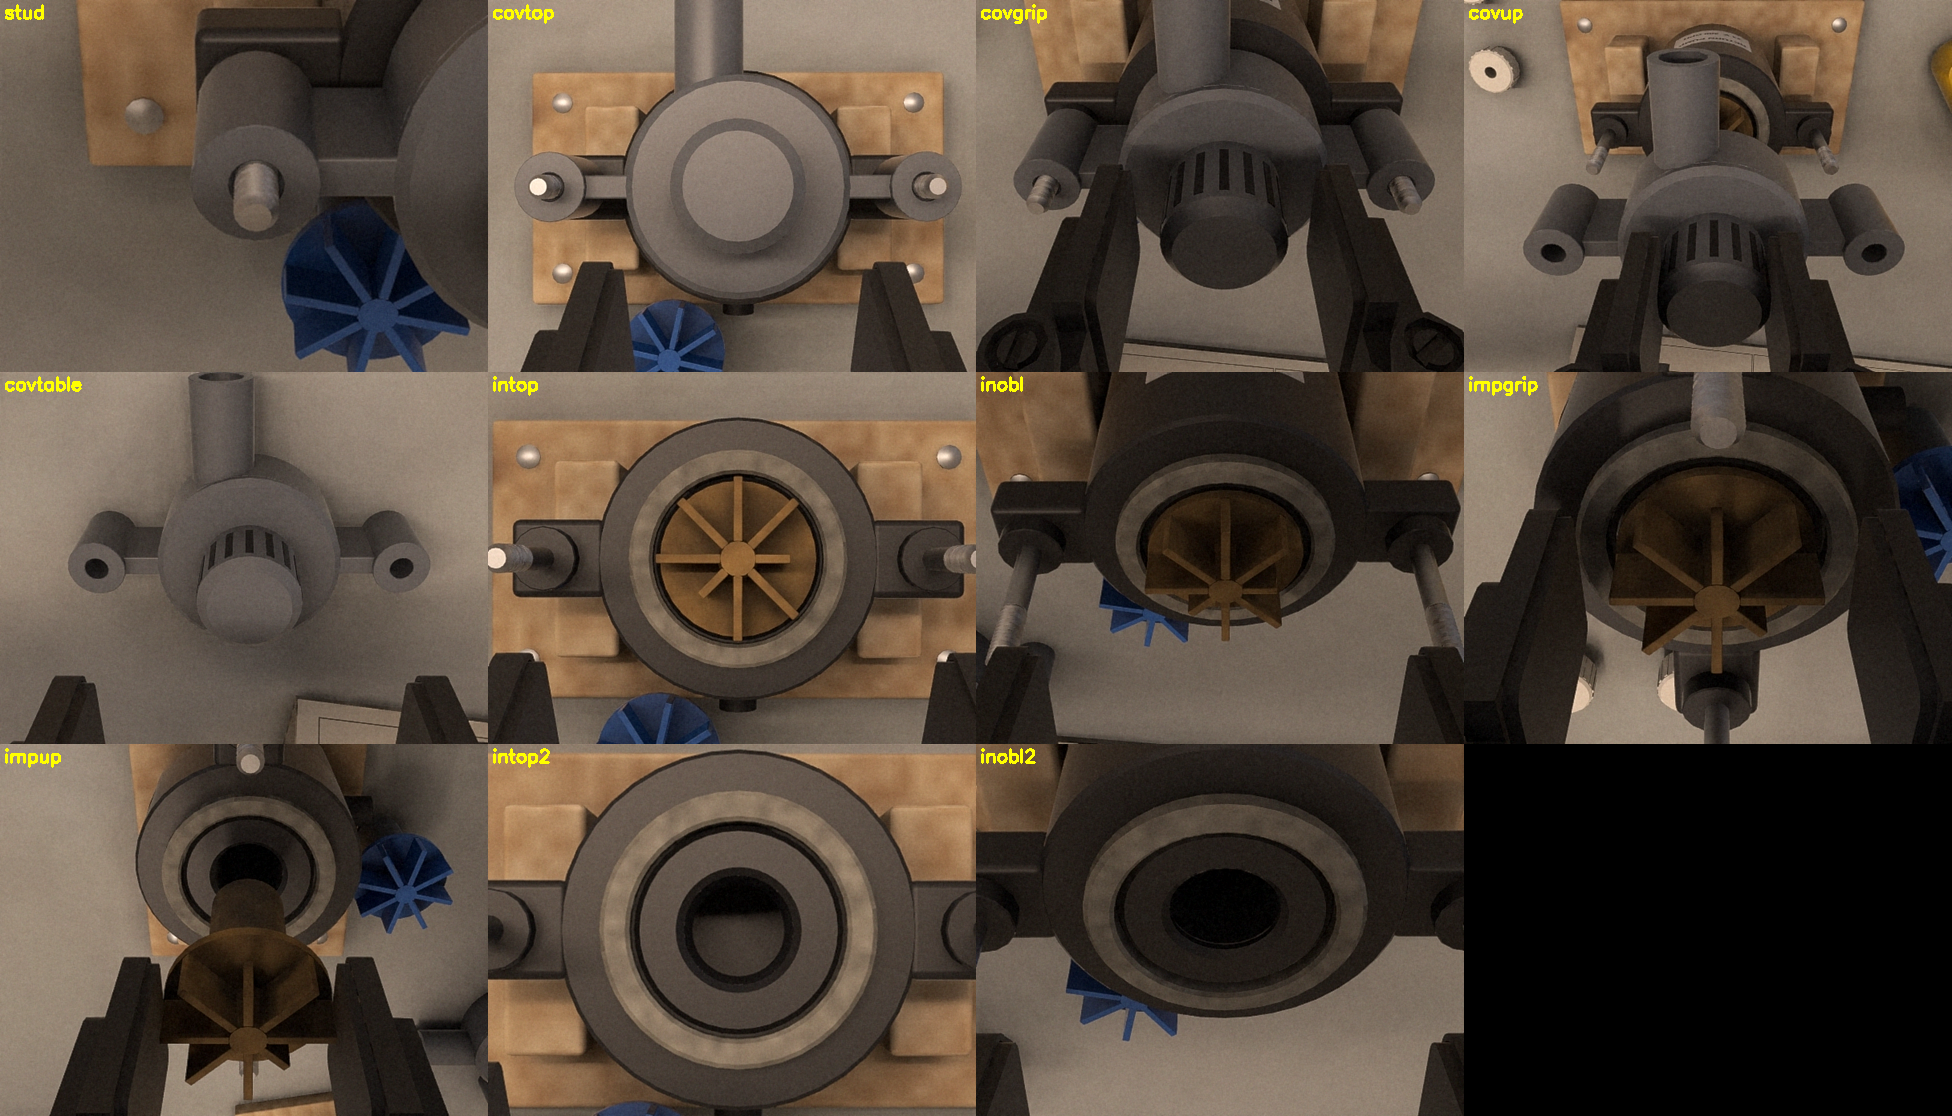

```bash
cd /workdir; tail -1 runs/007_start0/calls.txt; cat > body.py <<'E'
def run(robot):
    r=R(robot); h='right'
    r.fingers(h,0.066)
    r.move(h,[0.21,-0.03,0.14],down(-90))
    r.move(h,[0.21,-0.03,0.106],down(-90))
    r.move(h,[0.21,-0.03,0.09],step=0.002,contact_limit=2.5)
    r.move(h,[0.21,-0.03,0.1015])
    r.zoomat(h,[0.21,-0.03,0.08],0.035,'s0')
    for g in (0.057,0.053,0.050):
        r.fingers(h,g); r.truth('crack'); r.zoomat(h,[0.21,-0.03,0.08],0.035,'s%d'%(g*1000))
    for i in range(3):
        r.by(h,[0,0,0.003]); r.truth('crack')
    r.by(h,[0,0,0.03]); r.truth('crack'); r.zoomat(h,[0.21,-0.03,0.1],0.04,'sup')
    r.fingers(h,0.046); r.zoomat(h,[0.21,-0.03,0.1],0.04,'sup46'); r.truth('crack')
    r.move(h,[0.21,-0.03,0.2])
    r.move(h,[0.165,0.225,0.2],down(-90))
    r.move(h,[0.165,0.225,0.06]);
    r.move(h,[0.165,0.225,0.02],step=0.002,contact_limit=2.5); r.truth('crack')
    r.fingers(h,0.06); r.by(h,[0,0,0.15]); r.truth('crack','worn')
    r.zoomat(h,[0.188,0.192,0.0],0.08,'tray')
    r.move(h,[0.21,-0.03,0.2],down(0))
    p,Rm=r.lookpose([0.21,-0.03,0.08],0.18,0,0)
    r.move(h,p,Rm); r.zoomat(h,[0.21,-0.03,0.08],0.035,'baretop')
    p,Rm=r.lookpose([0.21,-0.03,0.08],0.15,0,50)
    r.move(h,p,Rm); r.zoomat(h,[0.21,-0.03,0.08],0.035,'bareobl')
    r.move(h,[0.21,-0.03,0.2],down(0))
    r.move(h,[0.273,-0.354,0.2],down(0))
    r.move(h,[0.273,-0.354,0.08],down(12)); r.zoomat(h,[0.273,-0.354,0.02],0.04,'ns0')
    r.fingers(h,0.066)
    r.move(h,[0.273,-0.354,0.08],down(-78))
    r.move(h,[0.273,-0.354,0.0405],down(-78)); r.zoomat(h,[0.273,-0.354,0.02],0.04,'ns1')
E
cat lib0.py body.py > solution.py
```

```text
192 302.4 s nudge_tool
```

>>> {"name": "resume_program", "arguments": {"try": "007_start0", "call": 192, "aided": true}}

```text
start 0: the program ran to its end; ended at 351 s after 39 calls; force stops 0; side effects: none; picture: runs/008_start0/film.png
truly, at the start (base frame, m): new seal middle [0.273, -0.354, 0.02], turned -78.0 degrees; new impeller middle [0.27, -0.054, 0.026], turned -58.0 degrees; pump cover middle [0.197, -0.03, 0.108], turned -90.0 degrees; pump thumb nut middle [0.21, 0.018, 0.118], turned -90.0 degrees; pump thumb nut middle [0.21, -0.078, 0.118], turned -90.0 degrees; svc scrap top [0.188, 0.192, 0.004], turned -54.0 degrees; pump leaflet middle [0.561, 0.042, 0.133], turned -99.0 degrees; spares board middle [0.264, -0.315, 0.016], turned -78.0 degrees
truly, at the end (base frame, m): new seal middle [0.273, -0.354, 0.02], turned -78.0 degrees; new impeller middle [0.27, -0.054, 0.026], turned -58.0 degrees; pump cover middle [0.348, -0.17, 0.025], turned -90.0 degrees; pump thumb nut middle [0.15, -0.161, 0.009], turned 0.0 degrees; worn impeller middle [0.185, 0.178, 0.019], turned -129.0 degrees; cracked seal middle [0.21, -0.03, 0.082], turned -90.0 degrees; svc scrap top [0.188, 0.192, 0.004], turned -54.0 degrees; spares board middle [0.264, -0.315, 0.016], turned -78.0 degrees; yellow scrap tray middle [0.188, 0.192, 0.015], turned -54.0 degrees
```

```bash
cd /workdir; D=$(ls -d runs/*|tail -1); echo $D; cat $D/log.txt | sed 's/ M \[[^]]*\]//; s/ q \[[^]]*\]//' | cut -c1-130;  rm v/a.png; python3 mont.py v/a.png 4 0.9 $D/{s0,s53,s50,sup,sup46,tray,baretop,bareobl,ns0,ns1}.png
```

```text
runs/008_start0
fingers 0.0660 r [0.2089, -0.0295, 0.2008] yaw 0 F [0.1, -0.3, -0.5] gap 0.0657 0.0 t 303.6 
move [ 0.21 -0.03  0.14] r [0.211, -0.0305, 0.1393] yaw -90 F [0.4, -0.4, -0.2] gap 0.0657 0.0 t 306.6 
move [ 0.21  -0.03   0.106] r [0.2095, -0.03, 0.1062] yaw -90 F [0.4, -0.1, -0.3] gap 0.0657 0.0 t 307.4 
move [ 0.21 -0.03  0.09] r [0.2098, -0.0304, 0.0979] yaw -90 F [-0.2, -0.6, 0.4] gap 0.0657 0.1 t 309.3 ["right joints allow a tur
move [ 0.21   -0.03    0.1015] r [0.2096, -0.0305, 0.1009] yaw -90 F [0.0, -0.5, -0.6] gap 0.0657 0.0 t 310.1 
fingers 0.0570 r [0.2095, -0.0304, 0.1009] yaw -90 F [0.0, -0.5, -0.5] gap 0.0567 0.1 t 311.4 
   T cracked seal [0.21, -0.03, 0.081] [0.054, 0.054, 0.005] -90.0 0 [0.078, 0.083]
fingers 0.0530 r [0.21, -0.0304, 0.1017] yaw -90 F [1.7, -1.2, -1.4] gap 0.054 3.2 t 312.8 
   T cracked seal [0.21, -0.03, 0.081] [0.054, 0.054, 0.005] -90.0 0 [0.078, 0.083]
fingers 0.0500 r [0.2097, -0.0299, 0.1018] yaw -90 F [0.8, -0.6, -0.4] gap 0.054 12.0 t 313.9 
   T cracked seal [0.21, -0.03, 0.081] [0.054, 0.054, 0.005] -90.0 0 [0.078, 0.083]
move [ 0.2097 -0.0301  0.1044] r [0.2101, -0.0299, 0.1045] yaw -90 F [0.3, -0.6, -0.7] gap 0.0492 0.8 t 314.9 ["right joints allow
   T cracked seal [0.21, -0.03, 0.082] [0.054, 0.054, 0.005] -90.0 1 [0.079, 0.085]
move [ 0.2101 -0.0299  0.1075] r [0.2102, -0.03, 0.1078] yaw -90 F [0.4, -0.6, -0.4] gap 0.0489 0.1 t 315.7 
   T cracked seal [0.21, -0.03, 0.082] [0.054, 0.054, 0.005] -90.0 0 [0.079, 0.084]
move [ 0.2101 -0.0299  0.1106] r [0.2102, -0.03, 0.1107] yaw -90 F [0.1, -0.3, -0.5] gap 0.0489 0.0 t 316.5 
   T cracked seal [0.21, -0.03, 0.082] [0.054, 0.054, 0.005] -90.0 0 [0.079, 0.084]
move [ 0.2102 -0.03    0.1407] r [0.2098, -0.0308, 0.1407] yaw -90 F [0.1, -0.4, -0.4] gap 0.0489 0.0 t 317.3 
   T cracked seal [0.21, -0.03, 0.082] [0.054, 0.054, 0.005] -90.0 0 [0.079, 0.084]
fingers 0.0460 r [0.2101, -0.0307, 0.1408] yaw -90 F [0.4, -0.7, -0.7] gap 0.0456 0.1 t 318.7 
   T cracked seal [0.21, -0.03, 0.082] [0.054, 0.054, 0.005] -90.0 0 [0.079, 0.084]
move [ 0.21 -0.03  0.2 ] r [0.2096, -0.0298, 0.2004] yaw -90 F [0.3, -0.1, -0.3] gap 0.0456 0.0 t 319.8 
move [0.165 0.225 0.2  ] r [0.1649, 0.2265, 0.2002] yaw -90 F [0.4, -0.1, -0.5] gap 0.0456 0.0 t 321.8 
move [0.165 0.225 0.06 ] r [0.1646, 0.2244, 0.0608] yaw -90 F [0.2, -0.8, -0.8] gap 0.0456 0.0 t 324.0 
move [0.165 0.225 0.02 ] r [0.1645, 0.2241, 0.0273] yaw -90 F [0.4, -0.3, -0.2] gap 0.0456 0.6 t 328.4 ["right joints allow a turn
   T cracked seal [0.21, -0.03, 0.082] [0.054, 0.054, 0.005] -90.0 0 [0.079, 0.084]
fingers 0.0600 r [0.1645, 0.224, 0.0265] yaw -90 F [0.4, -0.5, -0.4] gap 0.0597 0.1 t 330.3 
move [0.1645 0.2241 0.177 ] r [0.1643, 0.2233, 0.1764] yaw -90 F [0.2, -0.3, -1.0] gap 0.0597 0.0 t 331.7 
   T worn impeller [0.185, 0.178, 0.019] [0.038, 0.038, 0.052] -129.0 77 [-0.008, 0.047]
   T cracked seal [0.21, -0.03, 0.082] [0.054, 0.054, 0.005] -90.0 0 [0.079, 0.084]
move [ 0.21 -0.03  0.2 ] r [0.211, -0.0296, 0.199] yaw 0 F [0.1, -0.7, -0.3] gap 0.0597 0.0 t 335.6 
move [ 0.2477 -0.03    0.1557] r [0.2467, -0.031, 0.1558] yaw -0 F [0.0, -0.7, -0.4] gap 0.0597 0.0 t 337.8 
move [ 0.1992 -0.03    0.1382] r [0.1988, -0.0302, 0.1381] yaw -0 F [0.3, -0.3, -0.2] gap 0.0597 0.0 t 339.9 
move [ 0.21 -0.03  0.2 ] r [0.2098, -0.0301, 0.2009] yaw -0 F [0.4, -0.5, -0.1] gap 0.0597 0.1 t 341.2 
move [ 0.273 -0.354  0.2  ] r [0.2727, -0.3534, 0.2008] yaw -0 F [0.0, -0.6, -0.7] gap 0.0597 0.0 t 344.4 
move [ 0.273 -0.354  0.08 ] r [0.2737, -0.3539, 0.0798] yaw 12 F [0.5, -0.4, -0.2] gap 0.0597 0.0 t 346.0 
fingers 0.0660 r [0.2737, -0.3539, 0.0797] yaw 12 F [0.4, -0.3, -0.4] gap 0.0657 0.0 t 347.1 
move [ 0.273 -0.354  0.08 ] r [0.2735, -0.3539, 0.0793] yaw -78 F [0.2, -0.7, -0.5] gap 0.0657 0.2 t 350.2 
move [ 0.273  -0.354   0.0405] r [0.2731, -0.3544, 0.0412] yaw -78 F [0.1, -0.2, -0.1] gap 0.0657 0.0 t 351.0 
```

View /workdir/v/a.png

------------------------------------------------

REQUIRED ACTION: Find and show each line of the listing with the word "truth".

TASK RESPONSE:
        r.fingers(h,g); r.truth('crack'); r.zoomat(h,[0.21,-0.03,0.08],0.035,'s%d'%(g*1000))
        r.by(h,[0,0,0.003]); r.truth('crack')
    r.by(h,[0,0,0.03]); r.truth('crack'); r.zoomat(h,[0.21,-0.03,0.1],0.04,'sup')
    r.fingers(h,0.046); r.zoomat(h,[0.21,-0.03,0.1],0.04,'sup46'); r.truth('crack')
    r.move(h,[0.165,0.225,0.02],step=0.002,contact_limit=2.5); r.truth('crack')
    r.fingers(h,0.06); r.by(h,[0,0,0.15]); r.truth('crack','worn')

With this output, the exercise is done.